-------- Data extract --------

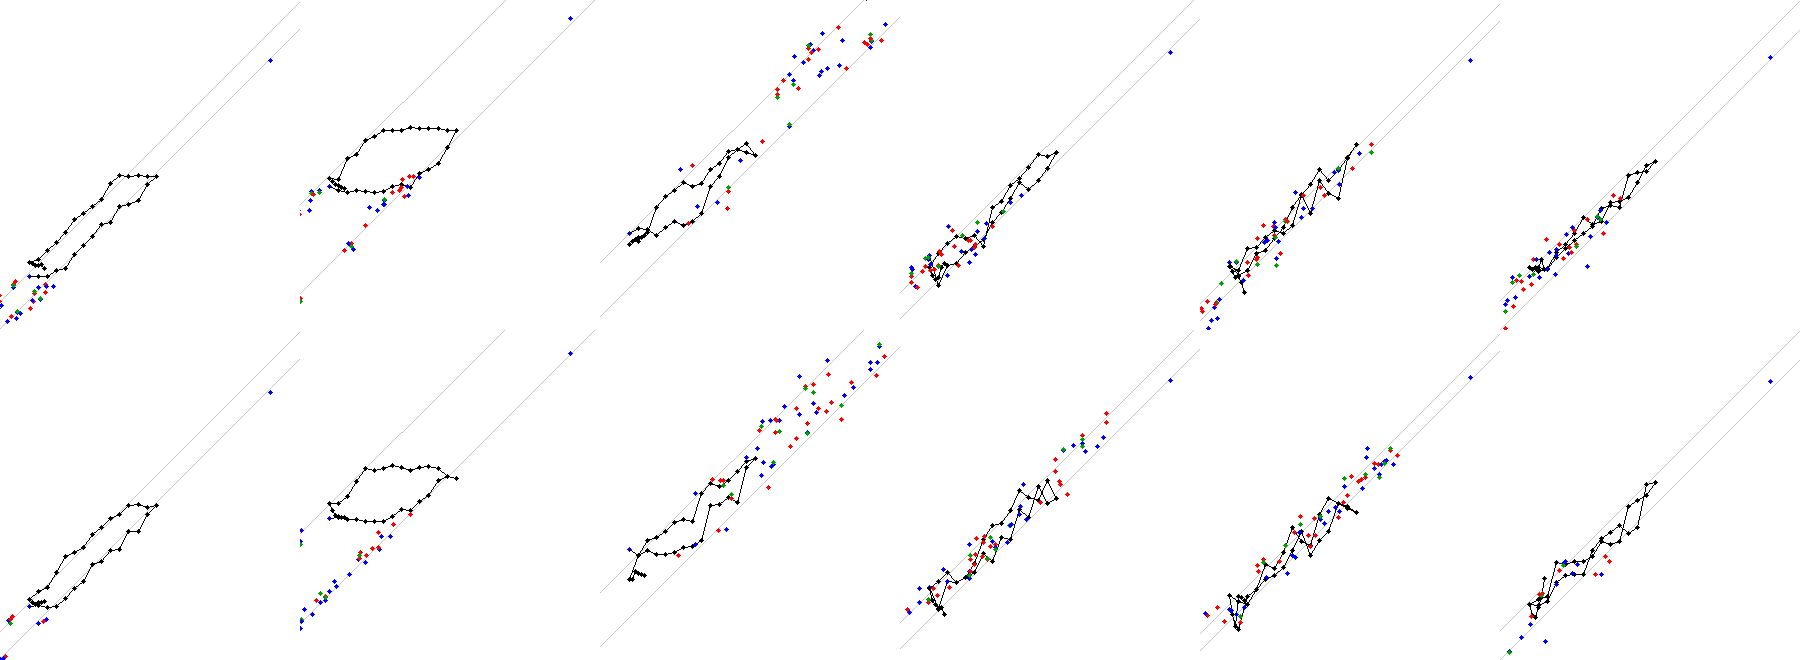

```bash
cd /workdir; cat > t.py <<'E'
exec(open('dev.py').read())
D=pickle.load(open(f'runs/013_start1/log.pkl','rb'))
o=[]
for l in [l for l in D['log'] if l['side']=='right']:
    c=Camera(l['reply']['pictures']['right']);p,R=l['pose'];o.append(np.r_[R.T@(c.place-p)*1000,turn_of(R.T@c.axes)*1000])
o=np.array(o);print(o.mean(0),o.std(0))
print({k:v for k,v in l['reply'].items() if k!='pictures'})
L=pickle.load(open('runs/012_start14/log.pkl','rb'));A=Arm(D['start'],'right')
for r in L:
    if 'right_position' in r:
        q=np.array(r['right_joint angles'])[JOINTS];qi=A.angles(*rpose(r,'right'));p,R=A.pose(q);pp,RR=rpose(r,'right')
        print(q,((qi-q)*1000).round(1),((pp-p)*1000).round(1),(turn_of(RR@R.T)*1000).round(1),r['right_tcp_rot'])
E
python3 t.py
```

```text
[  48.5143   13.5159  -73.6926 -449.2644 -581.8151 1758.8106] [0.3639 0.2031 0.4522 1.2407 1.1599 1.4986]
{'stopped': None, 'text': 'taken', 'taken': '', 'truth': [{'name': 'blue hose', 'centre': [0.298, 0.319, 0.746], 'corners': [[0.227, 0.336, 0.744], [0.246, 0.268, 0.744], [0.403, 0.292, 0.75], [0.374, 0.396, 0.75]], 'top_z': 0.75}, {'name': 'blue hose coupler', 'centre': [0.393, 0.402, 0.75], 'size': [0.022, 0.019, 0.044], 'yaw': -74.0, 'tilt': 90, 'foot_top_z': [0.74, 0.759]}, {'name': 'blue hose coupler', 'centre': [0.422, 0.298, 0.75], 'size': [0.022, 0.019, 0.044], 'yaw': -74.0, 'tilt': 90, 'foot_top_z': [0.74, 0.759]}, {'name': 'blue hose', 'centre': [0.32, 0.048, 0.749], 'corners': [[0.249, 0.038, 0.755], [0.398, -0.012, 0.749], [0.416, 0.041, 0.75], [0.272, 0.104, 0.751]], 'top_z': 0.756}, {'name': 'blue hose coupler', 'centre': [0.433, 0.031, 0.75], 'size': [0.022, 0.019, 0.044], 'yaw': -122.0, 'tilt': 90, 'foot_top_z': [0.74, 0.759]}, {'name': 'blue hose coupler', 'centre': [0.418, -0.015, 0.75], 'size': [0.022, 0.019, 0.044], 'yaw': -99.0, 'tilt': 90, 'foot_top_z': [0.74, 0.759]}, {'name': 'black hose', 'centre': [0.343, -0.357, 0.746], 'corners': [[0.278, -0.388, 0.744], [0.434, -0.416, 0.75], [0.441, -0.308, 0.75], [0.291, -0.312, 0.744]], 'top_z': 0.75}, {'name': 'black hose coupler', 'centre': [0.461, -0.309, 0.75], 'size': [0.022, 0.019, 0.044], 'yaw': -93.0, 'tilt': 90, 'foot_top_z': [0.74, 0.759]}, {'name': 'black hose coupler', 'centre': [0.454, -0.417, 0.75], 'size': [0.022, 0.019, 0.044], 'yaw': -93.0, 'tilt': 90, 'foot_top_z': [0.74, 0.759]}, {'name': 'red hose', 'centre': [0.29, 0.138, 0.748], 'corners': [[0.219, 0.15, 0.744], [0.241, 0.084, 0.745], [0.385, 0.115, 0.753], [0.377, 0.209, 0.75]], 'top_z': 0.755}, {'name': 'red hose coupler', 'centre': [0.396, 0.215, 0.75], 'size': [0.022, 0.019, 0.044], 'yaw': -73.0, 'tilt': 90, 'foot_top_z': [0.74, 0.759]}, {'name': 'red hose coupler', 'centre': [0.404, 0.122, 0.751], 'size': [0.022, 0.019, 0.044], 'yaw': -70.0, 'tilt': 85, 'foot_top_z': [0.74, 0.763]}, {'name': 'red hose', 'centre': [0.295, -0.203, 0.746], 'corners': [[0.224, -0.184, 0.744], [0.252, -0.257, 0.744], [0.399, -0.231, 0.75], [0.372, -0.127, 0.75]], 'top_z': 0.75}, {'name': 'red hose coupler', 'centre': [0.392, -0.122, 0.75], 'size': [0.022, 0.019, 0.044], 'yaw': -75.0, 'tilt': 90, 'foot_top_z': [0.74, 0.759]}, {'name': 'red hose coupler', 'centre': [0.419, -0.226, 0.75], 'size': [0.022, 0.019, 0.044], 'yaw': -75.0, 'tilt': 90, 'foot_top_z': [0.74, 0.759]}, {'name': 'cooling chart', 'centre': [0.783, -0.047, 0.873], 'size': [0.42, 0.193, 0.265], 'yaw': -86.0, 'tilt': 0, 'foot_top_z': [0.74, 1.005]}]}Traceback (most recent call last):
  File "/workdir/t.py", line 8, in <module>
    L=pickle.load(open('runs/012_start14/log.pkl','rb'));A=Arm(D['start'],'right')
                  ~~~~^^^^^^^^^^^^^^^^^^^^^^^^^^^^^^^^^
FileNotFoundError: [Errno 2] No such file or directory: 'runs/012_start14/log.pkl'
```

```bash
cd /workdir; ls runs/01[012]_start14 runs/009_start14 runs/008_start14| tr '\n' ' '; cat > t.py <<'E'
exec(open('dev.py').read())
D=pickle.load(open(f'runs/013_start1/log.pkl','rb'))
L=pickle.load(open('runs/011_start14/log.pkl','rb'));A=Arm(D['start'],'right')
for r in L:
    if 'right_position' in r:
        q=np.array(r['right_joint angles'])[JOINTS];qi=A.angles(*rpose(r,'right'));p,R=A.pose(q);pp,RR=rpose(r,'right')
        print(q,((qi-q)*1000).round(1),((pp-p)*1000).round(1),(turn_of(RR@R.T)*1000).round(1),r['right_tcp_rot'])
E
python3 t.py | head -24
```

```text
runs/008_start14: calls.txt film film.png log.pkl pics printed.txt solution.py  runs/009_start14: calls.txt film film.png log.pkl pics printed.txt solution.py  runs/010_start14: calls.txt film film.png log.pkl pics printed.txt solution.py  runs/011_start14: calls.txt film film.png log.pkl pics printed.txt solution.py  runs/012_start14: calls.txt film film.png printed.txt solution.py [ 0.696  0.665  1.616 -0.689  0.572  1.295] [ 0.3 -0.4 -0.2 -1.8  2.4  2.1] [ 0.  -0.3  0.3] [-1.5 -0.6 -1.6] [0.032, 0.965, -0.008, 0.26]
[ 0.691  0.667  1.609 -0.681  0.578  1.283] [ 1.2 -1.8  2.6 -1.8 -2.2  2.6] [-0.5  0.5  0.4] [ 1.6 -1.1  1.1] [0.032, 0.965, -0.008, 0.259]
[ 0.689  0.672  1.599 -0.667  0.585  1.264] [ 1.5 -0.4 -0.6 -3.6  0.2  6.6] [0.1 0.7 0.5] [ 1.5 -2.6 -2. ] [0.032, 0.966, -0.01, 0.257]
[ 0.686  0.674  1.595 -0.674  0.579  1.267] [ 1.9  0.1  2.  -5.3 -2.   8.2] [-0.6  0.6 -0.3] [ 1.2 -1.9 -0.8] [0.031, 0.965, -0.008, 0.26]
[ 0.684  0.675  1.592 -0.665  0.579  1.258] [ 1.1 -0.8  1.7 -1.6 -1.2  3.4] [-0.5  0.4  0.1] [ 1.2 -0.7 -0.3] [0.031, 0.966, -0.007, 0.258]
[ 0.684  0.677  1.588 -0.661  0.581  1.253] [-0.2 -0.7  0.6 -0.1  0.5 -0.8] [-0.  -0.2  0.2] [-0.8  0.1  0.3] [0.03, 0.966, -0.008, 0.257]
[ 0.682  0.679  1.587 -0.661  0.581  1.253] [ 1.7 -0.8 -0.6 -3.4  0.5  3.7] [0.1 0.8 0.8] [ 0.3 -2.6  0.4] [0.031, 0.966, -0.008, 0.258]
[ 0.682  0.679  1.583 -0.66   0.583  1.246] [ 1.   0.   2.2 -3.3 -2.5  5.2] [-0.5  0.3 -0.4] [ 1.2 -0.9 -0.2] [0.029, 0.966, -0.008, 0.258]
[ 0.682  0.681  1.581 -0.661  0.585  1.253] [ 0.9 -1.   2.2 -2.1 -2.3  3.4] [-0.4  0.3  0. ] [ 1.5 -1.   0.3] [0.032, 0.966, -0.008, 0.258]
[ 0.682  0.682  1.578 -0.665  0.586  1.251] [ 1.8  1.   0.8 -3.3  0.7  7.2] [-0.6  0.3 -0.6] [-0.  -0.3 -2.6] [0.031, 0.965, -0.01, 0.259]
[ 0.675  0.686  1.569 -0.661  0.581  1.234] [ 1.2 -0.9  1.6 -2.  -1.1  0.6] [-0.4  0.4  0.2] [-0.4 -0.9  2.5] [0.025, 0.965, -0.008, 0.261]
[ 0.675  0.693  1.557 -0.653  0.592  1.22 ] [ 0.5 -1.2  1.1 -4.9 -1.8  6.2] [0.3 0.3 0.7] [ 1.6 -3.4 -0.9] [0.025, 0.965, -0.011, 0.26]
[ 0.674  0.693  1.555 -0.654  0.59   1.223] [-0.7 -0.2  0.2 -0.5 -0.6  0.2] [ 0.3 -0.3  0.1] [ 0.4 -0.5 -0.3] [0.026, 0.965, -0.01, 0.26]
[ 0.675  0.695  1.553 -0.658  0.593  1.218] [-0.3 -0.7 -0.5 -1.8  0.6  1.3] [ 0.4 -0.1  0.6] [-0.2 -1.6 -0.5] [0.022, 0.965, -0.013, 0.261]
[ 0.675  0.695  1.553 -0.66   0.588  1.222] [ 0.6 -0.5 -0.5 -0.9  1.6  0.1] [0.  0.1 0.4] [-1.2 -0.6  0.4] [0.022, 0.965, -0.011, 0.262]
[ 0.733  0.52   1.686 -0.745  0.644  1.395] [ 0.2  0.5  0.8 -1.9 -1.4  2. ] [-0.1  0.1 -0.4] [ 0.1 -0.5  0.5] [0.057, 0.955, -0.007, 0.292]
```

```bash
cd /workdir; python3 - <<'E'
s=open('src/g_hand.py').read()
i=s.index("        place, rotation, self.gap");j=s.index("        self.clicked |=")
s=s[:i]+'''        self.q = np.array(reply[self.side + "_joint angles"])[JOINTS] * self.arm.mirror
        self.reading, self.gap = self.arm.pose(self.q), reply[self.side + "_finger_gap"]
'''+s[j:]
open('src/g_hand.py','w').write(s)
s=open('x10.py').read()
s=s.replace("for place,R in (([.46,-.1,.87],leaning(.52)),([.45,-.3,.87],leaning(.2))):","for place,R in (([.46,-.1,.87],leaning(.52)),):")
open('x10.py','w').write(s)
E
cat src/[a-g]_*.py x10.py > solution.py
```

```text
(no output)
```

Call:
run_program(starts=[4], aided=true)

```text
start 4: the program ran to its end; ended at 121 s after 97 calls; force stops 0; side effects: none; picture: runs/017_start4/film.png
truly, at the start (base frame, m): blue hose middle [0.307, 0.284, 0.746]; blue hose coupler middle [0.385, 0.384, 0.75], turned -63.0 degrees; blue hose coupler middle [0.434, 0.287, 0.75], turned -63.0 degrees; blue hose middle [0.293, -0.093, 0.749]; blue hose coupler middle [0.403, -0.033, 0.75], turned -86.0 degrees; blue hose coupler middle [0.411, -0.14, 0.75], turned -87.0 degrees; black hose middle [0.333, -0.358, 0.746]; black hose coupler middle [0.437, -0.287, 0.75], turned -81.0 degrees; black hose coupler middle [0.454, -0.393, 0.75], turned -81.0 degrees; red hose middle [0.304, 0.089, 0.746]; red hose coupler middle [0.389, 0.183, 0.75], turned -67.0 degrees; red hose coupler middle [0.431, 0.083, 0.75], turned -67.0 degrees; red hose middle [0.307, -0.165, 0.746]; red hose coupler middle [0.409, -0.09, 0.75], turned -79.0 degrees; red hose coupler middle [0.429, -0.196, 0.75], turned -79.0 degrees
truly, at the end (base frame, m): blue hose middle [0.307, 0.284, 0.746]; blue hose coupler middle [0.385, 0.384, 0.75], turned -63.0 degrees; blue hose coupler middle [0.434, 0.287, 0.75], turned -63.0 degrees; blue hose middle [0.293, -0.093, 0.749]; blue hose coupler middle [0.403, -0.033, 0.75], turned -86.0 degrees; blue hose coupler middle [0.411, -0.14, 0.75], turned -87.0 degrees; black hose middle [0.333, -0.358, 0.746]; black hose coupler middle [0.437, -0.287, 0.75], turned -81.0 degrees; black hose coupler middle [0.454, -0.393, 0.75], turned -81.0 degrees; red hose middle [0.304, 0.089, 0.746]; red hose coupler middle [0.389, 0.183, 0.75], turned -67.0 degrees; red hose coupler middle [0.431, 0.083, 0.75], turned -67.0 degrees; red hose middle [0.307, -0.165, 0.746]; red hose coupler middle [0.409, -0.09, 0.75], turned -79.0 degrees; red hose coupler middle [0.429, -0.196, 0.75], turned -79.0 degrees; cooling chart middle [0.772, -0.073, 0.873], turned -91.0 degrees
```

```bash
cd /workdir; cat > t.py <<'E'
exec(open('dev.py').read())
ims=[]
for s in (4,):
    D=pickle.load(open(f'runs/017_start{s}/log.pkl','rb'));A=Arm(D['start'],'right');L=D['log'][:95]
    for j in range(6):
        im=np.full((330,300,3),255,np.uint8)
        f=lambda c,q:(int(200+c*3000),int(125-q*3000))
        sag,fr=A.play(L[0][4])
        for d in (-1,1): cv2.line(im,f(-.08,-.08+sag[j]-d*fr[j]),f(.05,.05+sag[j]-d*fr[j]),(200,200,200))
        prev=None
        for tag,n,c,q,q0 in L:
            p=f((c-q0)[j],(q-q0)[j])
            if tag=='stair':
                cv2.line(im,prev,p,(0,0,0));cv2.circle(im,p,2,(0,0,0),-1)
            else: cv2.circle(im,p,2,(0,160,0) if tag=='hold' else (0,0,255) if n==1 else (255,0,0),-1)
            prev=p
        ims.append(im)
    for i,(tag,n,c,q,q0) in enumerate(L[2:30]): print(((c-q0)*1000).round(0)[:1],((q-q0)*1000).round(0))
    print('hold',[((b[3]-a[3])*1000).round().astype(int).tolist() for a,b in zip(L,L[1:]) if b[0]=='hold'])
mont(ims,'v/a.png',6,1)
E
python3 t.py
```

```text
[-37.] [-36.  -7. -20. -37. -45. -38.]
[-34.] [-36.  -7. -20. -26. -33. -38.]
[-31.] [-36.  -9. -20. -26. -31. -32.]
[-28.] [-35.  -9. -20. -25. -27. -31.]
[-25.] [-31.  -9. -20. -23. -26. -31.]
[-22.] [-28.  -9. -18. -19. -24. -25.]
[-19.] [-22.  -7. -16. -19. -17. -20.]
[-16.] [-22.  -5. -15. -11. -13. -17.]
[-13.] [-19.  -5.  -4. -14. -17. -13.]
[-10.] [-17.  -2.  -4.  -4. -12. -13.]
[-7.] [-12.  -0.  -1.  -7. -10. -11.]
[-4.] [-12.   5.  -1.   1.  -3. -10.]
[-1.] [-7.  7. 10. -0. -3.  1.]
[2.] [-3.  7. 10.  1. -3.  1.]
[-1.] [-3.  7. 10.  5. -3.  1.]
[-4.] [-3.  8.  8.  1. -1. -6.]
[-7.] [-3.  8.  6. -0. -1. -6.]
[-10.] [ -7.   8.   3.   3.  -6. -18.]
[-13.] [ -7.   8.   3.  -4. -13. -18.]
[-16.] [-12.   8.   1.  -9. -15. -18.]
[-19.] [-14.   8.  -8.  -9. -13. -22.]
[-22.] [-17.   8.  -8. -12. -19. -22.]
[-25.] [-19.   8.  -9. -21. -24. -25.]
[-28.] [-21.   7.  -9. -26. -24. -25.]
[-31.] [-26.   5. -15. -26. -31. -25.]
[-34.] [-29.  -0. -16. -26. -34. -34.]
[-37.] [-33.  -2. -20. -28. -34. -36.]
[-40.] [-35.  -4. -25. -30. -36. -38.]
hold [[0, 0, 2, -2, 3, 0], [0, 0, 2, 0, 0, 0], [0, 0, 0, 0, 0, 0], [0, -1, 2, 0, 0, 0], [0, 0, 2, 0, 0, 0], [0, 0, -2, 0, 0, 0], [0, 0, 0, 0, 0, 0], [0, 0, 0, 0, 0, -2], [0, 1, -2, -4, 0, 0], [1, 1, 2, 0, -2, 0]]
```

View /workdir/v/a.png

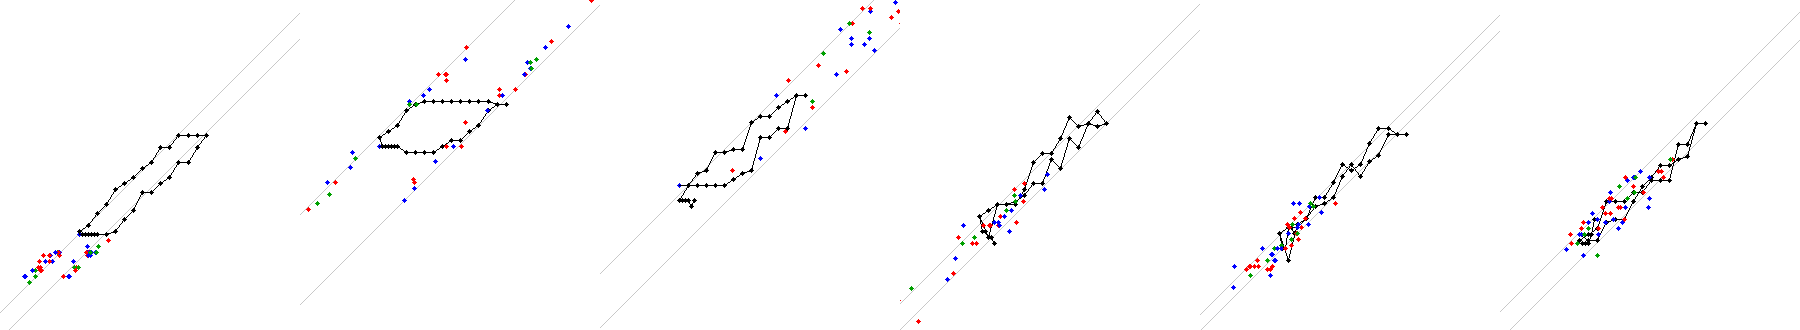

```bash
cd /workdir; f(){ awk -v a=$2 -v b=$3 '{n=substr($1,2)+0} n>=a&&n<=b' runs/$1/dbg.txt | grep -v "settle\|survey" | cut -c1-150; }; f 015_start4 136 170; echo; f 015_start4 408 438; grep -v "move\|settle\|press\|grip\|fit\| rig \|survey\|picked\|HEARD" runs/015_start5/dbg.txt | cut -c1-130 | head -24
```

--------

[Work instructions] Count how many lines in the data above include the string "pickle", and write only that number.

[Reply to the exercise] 6